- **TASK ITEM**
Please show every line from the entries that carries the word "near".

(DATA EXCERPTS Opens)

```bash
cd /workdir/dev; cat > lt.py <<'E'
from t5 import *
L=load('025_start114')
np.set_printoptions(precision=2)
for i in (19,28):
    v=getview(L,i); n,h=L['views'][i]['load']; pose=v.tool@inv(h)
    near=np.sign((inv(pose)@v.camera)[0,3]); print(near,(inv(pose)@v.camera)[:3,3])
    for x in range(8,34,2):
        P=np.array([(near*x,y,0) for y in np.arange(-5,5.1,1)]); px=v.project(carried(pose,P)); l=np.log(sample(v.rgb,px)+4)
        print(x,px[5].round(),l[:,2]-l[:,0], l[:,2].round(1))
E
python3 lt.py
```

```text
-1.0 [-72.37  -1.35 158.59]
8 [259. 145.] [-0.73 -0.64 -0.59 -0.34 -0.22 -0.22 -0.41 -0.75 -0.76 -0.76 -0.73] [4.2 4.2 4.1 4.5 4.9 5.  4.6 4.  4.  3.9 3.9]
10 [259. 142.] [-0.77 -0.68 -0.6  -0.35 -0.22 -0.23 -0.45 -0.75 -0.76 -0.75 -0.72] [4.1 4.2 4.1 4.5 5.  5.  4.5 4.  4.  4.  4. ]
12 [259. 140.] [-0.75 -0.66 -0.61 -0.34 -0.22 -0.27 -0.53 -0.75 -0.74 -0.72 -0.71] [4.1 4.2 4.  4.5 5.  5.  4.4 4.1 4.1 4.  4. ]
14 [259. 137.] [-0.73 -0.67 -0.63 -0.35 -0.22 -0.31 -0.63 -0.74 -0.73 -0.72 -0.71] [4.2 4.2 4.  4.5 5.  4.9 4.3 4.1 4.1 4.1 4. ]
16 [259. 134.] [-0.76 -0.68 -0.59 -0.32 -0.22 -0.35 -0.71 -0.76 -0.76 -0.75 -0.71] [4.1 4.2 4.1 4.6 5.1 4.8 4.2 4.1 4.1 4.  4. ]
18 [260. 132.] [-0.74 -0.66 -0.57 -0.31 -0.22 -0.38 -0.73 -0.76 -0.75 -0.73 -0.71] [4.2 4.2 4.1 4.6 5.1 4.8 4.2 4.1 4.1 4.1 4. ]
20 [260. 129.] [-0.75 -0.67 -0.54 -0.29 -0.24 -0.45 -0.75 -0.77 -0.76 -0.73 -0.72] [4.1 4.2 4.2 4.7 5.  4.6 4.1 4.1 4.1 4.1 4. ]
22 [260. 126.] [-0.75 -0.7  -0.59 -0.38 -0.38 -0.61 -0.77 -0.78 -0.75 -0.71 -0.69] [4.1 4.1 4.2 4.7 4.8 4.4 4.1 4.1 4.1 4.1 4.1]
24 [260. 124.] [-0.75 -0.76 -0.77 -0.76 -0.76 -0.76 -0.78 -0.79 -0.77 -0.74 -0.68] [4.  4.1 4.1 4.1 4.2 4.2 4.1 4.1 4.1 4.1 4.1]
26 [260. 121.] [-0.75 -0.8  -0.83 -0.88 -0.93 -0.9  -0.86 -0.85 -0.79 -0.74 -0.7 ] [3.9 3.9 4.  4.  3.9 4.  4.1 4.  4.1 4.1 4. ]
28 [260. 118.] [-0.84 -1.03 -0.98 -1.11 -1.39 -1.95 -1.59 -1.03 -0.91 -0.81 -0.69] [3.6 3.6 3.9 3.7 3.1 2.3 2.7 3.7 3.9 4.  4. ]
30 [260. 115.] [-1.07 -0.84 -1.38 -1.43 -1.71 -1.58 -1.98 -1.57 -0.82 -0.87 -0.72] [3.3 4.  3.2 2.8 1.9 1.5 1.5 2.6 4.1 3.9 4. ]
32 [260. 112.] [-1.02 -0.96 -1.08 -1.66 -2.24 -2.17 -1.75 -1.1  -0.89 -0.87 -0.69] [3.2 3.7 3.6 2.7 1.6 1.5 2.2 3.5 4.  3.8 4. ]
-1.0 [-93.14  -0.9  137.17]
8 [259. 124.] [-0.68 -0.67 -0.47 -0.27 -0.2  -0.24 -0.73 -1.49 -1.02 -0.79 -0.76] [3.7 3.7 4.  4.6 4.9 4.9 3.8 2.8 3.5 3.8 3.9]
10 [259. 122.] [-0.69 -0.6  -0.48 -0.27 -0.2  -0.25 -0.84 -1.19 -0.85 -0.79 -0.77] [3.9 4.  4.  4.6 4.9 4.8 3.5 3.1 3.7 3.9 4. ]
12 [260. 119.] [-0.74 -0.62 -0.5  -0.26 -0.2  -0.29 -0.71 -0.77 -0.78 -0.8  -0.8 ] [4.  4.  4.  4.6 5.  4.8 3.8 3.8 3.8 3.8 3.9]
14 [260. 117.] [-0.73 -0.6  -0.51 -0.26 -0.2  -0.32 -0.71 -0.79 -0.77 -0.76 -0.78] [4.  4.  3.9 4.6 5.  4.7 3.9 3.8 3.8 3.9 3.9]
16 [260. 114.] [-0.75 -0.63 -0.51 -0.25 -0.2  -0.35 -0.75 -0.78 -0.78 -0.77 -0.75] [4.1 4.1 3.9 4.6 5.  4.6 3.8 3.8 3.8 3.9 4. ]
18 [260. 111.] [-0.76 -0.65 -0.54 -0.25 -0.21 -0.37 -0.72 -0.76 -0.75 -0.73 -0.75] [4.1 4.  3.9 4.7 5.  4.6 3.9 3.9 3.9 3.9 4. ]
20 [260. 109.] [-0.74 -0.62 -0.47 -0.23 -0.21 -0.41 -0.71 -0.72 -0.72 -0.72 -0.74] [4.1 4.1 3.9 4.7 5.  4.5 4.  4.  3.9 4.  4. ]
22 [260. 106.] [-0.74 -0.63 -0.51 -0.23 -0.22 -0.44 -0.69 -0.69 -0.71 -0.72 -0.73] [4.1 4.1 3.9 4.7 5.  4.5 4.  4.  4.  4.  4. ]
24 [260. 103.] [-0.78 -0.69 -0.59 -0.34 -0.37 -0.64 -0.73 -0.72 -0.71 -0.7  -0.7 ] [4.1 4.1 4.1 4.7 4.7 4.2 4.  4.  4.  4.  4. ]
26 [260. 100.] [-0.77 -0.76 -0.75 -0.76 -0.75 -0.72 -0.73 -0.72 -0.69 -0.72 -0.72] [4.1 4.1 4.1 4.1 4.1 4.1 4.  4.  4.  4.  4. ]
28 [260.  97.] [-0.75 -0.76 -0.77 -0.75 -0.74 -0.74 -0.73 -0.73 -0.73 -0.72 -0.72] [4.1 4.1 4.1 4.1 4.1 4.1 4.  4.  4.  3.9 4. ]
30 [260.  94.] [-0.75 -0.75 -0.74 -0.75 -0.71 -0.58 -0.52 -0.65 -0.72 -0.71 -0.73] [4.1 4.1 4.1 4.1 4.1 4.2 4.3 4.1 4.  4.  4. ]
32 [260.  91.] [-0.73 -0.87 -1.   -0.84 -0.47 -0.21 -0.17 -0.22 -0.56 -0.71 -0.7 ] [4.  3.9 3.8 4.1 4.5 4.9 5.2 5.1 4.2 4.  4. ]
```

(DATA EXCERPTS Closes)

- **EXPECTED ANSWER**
    near=np.sign((inv(pose)@v.camera)[0,3]); print(near,(inv(pose)@v.camera)[:3,3])
        P=np.array([(near*x,y,0) for y in np.arange(-5,5.1,1)]); px=v.project(carried(pose,P)); l=np.log(sample(v.rgb,px)+4)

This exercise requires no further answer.